In a preferred embodiment, the data system 88 is programmed to direct the operations of the multi-port valves 28 to provide fluids from the wells 14 to an associated multiphase flow meter 34 on a regular, scheduled basis to monitor the fluids from the wells. The data system 88 may direct operations of the wells 14, the multiphase pump 30, and/or the processing facility 46 in response to an alert based on preselected conditions measured in the flow meters 34 and/or other devices such as pressure and temperature measurement devices to correct potential problems detected in the system.

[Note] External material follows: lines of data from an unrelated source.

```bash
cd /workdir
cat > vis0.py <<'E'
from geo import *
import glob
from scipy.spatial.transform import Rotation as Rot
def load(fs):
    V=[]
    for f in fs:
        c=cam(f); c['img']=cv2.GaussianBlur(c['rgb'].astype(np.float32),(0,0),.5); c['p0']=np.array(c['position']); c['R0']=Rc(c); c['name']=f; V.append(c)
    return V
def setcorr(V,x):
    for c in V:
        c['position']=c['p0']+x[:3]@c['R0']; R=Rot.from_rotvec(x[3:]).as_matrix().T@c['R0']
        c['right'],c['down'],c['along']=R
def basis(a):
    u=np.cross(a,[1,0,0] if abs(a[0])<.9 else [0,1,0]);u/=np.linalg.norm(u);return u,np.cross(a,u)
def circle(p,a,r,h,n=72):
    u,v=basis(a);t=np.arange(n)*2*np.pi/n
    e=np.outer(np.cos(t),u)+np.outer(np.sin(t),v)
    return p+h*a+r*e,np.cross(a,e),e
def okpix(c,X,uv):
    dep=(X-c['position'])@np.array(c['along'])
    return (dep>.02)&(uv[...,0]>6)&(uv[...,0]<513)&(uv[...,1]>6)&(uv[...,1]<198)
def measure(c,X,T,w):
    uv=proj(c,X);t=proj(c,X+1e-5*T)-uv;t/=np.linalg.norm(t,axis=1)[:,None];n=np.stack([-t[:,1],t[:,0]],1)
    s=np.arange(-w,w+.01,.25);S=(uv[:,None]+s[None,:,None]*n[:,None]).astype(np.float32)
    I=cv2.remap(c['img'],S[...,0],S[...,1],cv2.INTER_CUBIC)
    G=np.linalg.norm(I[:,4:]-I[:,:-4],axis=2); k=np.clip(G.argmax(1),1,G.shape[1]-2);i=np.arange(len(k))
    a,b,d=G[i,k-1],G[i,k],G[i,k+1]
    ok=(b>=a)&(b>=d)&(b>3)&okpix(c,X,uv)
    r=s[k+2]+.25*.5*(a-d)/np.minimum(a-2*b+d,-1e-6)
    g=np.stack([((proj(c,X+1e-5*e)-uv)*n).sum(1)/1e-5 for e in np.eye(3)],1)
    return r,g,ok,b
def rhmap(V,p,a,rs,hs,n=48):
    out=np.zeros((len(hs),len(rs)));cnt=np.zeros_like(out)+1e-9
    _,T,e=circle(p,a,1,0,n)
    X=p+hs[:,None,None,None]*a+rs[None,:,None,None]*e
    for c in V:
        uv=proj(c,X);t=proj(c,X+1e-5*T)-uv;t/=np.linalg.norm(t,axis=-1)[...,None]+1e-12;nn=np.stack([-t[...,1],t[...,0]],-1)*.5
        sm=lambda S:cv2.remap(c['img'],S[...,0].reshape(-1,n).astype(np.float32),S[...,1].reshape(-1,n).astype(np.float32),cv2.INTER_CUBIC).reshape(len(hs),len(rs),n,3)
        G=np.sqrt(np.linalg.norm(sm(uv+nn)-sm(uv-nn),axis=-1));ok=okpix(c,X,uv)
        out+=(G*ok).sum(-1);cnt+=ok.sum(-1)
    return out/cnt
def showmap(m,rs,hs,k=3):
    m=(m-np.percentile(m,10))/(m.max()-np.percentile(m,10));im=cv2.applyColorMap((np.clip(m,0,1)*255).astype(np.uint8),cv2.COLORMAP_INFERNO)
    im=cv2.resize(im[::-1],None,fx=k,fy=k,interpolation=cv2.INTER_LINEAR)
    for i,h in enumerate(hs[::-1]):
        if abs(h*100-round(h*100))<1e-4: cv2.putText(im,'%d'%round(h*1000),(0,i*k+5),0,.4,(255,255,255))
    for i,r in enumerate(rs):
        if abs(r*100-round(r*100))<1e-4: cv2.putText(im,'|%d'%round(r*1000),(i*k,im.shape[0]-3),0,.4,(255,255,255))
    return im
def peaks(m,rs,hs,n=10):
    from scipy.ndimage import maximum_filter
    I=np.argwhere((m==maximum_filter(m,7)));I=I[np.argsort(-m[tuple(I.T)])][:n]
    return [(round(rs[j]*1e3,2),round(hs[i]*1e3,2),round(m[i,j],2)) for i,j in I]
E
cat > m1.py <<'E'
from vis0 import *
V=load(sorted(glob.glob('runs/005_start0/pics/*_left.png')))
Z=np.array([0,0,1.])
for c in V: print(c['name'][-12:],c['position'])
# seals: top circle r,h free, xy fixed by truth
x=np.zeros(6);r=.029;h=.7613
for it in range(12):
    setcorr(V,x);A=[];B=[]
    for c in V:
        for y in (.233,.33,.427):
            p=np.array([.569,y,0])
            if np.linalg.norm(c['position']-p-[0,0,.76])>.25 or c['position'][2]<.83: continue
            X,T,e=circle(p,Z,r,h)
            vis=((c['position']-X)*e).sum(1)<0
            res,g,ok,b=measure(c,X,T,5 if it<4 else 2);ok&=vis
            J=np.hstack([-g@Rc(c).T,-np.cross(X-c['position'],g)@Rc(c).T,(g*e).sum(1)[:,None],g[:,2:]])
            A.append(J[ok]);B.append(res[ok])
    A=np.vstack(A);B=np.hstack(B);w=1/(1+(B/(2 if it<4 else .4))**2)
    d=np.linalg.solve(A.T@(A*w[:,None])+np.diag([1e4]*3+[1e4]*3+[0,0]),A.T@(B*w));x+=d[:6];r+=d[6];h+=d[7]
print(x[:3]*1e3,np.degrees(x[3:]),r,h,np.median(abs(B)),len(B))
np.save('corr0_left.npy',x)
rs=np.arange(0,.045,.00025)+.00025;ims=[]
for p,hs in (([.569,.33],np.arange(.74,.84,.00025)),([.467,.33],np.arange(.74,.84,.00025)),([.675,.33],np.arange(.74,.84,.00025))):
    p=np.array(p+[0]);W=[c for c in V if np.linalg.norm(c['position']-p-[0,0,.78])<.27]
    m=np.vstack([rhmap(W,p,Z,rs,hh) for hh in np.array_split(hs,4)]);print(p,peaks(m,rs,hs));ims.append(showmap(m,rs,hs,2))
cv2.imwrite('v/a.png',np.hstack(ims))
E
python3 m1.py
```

The present invention is well adapted to attain the ends and advantages mentioned as well as those that are inherent therein. The particular embodiments disclosed above are illustrative only, as the present invention may be modified and practiced in different but equivalent manners apparent to those skilled in the art having the benefit of the teachings herein. Furthermore, no limitations are intended to the details of construction or design herein shown, other than as described in the claims below. While compositions and methods are described in terms of“comprising,”“containing,” or“including” various components or steps, the compositions and methods can also“consist essentially of’ or

“consist of’ the various components and steps. Whenever a numerical range with a lower limit and an upper limit is disclosed, any number and any included range falling within the range is specifically disclosed. In particular, every range of values (of the form,“from a to b,” or, equivalently,“from a-b”) disclosed herein is to be understood to set forth every number and range encompassed within the broader range of values. Whenever a numerical range having a specific lower limit only, a specific upper limit only, or a specific upper limit and a specific lower limit is disclosed, the range may also include any numerical value“about” the specified lower limit and/or the specified upper limit. Also, the terms in the claims have their plain, ordinary meaning unless otherwise explicitly and clearly defined by the patentee. Moreover, the indefinite articles“a” or“an”, as used in the claims, are defined herein to mean one or more than one of the element that it introduces.